Cabinet Minister, Government of Karnataka
- In office 27 May 2023 – 10 May 2026
- Governor: Thawarchand Gehlot
- Cabinet: Second Siddaramaiah ministry
- Chief Minister: Siddaramaiah
- Ministry and Departments: Planning & Statistics
- In office 23 September 2010 – 31 July 2011
- Governor: Rameshwar Thakur (till 24 June 2009) Hans Raj Bhardwaj (from 24 June 2009)
- Cabinet: Second Yediyurappa ministry
- Chief Minister: B.S. Yeddyurappa
- Ministry and Departments: Youth Affairs
- Preceded by: Goolihatti D Shekhar
- In office 30 May 2008 – 9 September 2009
- Governor: Rameshwar Thakur (till 24 June 2009) Hans Raj Bhardwaj (from 24 June 2009)
- Cabinet: Second Yediyurappa ministry
- Chief Minister: B.S. Yeddyurappa
- Ministry and Departments: Social Welfare
- Succeeded by: A. Narayanaswamy

Member of Karnataka Legislative Assembly
- In office May 2023 – 10 May 2026
- Preceded by: Poornima Krishnappa
- Constituency: Hiriyur
- In office 2008–2018
- Preceded by: D. Manjunath
- Succeeded by: Poornima Krishnappa
- Constituency: Hiriyur
- In office 2004–2008
- Preceded by: G. Basavaraj Mandimutt
- Succeeded by: Thippeswamy
- Constituency: Challakere

Personal details
- Born: 28 March 1961 Challakere, Mysore State, India
- Died: 10 May 2026 (aged 65) Bangaluru, Karnataka, India
- Party: Indian National Congress
- Other political affiliations: Bharatiya Janata Party
- Occupation: Politician

= D. Sudhakar =

Indian politician (1961–2026)

Dasharathaiah Sudhakar (28 March 1961 – 10 May 2026) was an Indian politician from Karnataka.
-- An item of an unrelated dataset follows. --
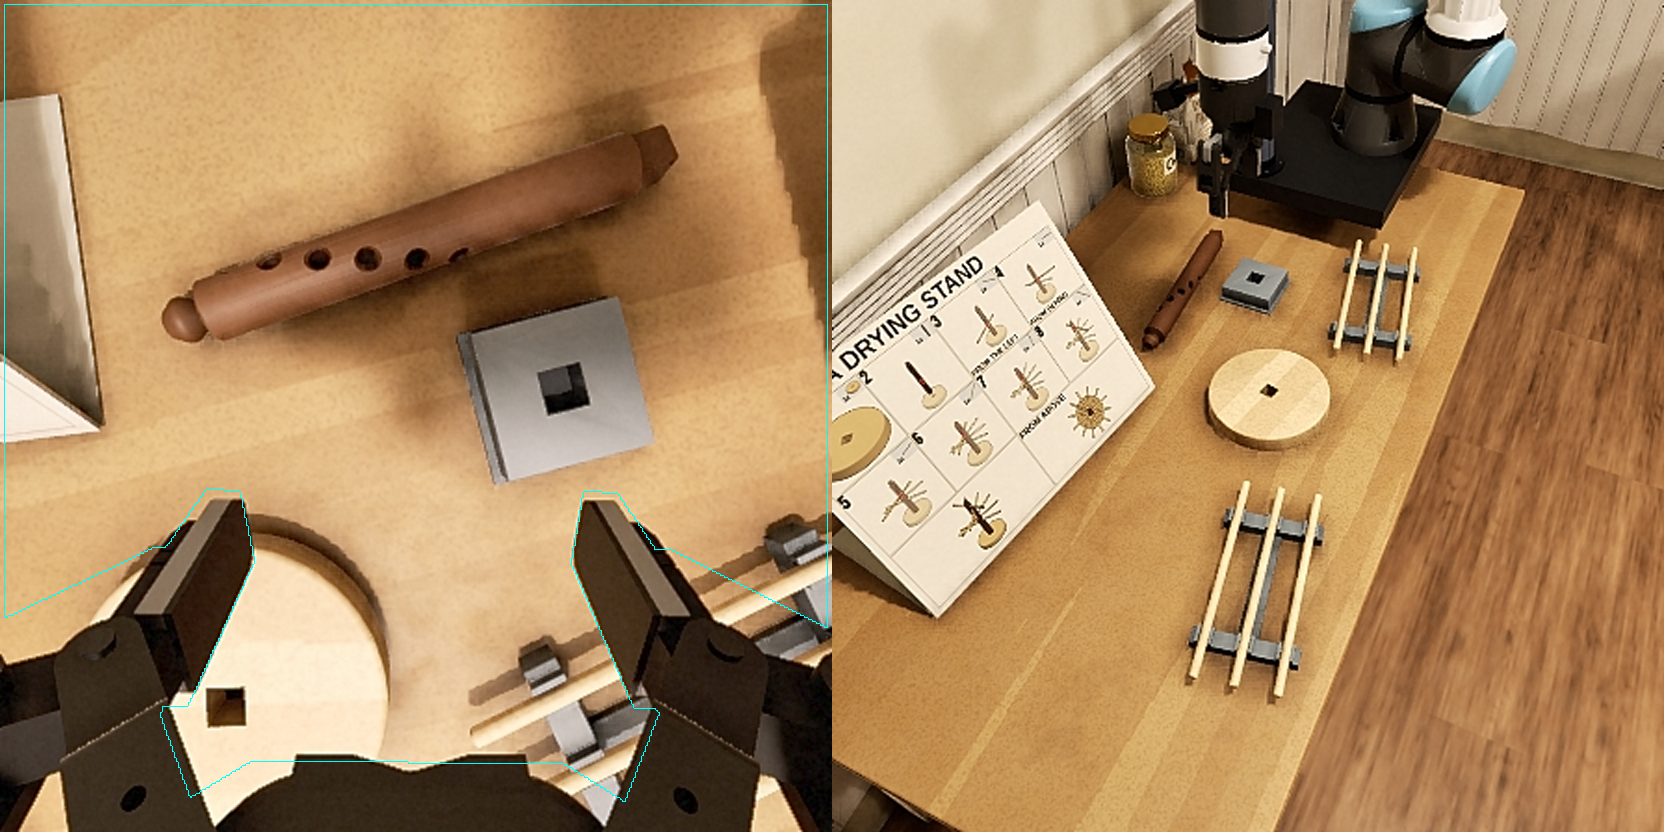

He served as Cabinet Minister in Government of Karnataka and was a member of the Karnataka Legislative Assembly representing Hiriyur.

== Life and career ==
Sudhakar was elected from Challakere in 2004 and from Hiriyur in 2008 and 2013. He served as Social Welfare Minister during B. S. Yediyurappa's tenure as Chief Minister.

He was appointed chairman for Karnataka State Electronics Development Corporation Limited (KEONICS) in 2016.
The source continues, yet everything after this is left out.